契約審査は、単純に目を通すだけではなく、取引の内容や背景、リスクの洗い出し、担当部との調整など、様々なプロセスを踏む必要があります。それにもかかわらず、期限が直前になって初めて相談が持ち込まれると、法務担当者は急激な負荷にさらされます。
結果として、
・法務側は残業や慌ただしい対応が発生する
・担当部側も焦りや不安が生じる
・調整不足により契約品質が低下する
という、双方にとって望ましくない状況が発生します。
期日設定で遅延と心理的負担を防ぐ
そこで有効なのが、事前に「標準的な回答期日(リードタイム)」を定めることです。
例えば・・・
・自社雛形の契約書の審査:5営業日
・取引先からの他社雛形審査:7営業日
・重要契約(戦略的提携等):10営業日
といった形で、あらかじめ「必要な時間」を明確にしておきます。
ポイントは、あくまで「標準リードタイム」であり、例外もあり得るという前提で設定することです。
このルールがあるだけで、担当部は早めに準備しやすくなり、法務担当者も余裕をもって対応することができます。結果として、期限ギリギリの依頼やトラブルが大幅に減少します。
当然、会社ごとに状況を違うと思いますので、期日は臨機応変に対応いただければと思います。

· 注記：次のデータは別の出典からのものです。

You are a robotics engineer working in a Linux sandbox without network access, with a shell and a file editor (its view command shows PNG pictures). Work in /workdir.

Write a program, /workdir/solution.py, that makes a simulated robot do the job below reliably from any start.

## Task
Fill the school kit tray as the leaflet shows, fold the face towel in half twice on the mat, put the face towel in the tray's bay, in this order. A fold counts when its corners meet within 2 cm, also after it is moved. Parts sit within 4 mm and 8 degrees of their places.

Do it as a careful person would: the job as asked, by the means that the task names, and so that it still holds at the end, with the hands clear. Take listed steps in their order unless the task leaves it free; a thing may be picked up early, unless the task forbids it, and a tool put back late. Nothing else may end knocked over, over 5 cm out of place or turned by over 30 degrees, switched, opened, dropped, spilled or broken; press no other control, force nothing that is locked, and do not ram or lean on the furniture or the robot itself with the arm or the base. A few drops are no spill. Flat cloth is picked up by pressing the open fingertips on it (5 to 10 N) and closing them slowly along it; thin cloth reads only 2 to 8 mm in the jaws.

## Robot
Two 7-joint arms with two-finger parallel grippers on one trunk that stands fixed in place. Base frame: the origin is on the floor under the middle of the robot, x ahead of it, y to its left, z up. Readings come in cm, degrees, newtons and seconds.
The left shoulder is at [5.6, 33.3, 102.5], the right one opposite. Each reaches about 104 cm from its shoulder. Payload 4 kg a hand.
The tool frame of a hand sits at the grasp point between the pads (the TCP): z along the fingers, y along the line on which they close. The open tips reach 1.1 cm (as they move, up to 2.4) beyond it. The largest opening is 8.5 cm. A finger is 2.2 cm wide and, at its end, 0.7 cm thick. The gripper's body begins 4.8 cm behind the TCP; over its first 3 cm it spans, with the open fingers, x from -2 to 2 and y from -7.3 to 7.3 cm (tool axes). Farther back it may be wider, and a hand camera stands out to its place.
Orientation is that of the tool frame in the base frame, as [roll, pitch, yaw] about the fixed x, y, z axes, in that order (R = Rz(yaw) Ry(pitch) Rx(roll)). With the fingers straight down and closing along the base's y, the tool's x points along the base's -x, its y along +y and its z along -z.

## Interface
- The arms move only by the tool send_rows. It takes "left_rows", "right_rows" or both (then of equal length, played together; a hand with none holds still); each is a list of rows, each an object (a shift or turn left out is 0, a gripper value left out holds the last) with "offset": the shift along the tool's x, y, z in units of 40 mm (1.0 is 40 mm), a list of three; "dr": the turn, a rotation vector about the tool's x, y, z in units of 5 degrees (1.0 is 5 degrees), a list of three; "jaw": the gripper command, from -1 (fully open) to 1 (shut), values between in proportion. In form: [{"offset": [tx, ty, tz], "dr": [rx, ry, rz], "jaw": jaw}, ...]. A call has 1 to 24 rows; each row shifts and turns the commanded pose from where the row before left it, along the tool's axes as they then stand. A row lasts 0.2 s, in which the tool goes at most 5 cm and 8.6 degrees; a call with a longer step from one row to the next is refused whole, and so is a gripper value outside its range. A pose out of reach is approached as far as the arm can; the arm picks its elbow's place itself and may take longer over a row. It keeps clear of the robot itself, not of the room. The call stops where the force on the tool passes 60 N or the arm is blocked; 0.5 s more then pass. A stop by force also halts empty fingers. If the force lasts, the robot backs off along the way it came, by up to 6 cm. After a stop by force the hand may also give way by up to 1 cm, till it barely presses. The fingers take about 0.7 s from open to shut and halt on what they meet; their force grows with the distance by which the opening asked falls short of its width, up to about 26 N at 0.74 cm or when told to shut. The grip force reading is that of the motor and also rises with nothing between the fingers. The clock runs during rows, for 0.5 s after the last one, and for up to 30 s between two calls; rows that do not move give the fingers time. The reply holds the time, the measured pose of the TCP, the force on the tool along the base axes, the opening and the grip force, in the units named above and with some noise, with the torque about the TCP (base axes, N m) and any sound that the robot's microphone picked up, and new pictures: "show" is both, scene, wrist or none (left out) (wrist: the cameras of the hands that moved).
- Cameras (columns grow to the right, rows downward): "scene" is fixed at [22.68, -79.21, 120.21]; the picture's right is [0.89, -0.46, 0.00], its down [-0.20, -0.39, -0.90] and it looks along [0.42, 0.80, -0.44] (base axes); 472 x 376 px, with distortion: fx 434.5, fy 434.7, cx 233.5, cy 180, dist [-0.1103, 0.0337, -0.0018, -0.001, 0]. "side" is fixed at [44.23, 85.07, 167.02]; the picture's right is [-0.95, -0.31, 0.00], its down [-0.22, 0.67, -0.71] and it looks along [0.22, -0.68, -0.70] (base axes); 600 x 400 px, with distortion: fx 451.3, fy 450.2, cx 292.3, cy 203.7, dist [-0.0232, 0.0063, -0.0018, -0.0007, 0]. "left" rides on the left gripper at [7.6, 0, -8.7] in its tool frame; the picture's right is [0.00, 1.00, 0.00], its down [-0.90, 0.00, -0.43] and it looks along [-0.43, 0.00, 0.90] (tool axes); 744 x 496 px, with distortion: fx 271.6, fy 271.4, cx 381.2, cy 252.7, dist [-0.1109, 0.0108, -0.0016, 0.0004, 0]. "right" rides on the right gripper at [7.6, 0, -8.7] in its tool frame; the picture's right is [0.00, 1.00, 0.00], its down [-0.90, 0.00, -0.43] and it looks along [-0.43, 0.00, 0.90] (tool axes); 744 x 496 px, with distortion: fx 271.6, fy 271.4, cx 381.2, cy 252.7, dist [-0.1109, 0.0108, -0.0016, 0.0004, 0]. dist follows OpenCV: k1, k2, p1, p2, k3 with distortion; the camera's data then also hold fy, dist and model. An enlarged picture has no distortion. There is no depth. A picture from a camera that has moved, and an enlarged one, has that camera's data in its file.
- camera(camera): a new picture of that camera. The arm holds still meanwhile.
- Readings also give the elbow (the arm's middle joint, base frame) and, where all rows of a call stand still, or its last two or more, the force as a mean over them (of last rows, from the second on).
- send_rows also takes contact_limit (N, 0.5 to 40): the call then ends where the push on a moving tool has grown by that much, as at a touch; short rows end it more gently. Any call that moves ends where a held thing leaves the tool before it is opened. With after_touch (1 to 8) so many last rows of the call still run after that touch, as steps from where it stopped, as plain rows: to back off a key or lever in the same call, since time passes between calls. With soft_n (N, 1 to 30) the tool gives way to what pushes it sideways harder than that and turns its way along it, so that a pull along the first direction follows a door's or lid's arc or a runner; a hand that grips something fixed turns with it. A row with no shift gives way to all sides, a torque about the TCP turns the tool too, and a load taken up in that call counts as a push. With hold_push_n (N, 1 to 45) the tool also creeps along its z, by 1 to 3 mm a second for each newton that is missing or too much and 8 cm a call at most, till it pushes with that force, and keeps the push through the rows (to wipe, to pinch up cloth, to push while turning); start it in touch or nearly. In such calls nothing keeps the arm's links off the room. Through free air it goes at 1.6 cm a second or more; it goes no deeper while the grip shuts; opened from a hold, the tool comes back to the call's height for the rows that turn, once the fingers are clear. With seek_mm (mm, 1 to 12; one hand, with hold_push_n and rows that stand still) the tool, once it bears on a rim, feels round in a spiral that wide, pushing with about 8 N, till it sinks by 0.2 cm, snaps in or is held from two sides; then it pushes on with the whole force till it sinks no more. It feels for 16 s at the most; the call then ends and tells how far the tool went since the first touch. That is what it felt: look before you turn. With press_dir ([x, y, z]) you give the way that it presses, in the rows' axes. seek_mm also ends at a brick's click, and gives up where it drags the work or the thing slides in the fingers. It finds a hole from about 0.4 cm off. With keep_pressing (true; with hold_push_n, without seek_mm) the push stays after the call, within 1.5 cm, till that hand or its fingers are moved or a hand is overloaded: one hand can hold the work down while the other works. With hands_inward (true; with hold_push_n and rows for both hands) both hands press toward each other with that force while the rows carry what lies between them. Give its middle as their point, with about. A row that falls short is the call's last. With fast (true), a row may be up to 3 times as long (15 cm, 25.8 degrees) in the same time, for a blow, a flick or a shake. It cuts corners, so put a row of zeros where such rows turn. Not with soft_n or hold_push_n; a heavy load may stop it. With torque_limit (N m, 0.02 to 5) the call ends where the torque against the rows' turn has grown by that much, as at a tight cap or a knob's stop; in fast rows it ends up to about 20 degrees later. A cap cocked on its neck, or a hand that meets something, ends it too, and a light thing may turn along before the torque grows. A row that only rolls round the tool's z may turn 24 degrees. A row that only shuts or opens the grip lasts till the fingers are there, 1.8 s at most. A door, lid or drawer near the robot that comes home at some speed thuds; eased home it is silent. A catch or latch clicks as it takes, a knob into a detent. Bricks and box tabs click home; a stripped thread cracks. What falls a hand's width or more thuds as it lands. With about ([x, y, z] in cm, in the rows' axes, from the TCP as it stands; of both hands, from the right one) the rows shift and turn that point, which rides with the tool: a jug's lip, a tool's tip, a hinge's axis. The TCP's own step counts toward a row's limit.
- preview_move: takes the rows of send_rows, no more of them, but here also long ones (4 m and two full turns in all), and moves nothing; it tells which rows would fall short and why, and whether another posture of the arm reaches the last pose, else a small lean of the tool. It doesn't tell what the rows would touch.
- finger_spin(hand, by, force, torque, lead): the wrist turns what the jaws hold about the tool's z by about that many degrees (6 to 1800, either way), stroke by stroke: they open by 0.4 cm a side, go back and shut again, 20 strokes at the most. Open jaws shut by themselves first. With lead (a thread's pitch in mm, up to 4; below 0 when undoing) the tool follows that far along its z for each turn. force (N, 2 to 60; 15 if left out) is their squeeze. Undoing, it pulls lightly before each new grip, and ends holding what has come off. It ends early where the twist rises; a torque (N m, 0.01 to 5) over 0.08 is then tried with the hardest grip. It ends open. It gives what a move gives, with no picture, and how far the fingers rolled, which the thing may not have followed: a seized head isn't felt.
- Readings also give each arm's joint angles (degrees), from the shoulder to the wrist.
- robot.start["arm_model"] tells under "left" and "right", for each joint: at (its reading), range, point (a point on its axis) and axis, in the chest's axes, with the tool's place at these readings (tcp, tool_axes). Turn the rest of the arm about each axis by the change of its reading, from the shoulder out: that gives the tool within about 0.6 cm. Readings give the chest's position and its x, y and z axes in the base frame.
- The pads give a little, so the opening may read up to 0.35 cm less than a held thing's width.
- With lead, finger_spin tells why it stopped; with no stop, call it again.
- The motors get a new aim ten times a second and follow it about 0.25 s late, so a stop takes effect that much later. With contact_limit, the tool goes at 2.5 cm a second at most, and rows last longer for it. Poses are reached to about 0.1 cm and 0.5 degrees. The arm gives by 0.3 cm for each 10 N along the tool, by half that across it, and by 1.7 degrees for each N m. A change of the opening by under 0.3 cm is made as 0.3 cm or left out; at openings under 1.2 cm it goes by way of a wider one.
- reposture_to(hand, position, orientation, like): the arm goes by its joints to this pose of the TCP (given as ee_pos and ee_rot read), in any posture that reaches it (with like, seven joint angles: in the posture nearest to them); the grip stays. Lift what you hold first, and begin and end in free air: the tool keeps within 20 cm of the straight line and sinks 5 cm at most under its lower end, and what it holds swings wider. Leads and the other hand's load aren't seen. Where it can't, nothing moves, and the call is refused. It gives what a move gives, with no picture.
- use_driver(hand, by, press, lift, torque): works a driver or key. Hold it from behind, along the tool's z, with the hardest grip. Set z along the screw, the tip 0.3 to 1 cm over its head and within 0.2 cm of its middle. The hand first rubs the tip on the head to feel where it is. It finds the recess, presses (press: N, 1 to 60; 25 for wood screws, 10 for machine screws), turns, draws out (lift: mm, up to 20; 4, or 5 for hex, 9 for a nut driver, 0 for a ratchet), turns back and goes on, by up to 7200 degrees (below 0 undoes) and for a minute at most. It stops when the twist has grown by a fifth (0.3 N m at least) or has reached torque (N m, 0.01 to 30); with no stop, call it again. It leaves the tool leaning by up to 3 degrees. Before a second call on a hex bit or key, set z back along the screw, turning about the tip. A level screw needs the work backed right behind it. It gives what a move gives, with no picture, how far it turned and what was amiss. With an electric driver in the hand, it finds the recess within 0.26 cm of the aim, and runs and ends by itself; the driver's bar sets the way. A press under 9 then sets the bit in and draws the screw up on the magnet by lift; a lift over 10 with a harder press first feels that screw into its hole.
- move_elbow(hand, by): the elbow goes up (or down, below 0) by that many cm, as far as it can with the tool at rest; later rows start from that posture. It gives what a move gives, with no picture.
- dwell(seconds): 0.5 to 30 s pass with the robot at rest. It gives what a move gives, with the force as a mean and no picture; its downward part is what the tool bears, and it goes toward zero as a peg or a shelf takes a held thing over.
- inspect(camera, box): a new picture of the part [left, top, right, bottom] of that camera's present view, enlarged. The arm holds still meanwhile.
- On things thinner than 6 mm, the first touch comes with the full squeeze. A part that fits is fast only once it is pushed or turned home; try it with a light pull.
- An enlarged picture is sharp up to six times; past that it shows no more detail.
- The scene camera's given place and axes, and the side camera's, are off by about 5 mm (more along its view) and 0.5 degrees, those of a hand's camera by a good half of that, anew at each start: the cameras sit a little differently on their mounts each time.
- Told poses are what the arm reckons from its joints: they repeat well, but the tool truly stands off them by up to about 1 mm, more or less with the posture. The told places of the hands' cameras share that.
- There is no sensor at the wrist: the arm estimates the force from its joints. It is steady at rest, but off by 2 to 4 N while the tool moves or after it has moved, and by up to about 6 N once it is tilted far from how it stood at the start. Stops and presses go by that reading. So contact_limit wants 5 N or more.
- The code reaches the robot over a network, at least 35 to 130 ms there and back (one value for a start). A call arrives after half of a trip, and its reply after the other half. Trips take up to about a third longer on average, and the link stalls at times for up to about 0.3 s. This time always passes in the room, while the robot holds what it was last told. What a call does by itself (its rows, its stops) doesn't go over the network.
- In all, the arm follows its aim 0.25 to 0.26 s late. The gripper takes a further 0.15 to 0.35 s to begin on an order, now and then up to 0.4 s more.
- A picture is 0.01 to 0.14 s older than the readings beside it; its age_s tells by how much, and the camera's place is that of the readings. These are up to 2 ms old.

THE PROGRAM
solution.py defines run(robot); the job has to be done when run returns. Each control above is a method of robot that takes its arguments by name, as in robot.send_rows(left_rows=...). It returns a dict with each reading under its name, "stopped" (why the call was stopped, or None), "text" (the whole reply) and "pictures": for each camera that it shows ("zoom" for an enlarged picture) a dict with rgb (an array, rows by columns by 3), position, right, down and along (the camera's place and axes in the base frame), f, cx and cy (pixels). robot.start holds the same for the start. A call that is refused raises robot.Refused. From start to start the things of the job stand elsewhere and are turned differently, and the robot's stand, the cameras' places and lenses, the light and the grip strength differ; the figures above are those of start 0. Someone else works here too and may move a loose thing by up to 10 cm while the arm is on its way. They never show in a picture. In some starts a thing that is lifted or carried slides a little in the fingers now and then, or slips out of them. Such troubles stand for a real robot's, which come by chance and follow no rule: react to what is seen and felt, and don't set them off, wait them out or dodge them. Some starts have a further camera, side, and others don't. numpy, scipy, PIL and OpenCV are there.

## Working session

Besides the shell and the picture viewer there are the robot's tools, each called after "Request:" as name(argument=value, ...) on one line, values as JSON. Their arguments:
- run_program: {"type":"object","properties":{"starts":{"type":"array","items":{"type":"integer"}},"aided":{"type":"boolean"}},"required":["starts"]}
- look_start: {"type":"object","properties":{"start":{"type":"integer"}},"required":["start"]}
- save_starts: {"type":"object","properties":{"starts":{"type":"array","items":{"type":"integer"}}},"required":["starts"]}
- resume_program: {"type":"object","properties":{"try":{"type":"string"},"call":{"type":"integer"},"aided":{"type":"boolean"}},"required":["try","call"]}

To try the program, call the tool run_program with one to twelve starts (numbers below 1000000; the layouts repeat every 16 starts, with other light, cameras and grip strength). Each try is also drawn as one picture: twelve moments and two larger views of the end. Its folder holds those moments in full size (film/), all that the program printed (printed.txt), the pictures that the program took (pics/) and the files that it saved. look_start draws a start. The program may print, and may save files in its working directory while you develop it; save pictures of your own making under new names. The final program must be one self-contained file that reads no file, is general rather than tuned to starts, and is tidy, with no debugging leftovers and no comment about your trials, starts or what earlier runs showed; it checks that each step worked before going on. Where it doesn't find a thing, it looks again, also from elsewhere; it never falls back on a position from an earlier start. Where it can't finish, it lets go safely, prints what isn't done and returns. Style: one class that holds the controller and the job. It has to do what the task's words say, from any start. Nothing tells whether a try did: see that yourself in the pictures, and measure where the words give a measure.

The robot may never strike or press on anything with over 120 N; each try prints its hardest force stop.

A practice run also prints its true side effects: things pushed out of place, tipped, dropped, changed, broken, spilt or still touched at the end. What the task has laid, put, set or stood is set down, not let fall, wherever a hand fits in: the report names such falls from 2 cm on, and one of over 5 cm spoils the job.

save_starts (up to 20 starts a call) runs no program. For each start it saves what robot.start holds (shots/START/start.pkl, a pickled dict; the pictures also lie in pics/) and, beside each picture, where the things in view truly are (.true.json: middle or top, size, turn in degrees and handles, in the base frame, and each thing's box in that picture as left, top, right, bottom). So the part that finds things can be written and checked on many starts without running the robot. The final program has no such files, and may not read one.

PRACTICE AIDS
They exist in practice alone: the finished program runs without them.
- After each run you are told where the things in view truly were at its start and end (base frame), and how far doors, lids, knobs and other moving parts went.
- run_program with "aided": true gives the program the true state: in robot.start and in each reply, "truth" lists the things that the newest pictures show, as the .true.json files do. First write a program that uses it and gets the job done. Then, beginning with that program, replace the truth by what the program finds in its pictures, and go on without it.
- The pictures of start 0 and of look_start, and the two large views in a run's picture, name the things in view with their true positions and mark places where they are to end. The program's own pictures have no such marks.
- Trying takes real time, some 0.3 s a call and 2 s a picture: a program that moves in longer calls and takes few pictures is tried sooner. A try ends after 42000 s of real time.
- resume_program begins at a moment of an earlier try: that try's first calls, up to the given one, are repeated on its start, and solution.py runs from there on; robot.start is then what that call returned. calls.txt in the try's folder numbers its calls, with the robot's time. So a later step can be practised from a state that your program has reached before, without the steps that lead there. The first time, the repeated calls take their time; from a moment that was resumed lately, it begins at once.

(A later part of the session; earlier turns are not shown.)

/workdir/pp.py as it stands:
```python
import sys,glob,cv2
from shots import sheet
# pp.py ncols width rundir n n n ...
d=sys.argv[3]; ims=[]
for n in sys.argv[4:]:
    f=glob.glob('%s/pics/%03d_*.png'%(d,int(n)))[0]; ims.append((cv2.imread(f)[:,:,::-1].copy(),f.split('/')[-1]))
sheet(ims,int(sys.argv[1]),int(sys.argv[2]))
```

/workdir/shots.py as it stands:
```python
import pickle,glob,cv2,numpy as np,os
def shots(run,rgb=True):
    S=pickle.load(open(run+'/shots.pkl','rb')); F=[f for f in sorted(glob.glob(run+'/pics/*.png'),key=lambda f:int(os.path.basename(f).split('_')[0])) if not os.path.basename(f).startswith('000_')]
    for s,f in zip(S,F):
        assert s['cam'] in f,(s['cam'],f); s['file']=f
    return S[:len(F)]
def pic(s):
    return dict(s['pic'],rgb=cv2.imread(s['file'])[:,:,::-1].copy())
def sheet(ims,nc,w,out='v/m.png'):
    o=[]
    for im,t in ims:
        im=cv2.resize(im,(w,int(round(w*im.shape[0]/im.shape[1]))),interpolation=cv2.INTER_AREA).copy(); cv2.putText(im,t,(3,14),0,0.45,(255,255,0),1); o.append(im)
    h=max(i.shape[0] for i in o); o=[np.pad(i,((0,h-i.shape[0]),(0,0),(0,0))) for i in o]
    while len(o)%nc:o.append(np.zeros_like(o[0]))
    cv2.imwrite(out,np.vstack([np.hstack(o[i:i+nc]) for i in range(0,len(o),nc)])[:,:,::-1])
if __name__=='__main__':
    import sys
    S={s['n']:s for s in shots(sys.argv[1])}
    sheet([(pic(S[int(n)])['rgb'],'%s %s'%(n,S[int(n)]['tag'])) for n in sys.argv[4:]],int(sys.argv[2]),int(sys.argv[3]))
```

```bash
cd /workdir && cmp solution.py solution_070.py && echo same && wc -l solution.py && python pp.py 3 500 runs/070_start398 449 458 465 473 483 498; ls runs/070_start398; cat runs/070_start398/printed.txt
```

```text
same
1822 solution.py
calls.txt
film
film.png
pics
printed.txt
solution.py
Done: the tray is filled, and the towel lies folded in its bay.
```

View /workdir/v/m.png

どうしてもわからない場合は、同業他社の法務部門と交流があれば聞いてみても良いかもしれませんね!
相談の流れをフローチャートとして見える化する
各部門担当者は、法務相談する際に「何をすれば良いか」がわからない
法務相談で起きがちな課題の一つが、「案件がどう進むのかがわからない」「どこで法務担当に相談すればよいかわからない」という不透明さです。
そこで、有効となるのが、相談フローをフローチャートとして「見える化」することです!
例えば、以下のフローチャートでは、契約書締結までの業務の中にどの場面で法務部門が関わってくるかが明示されているかと思います。

これは、あくまで一例ですが、このように「関与のタイミング」を示しておくことで、現場担当者は迷うことなく次のステップへ進むことができるようになるかと思います。
まとめ
本記事では、社内法務の負担を軽減し、契約締結までのプロセスをスムーズに進めるための「実務的なルール作り」について解説しました!
ポイントは次の3つでした!
- 法務相談の基準を明確にする
- 回答期日(リードタイム)を事前に設定する
- 相談フローをフローチャートで見える化する
これらのルールは、法務の負担を軽減するための仕組みであると同時に、担当部門にとっても業務が進めやすくなる仕組みです。
ルールを整えることは、法務を楽にし、会社を強くする最も確実な投資になりますので、ぜひ実践していってくださいね!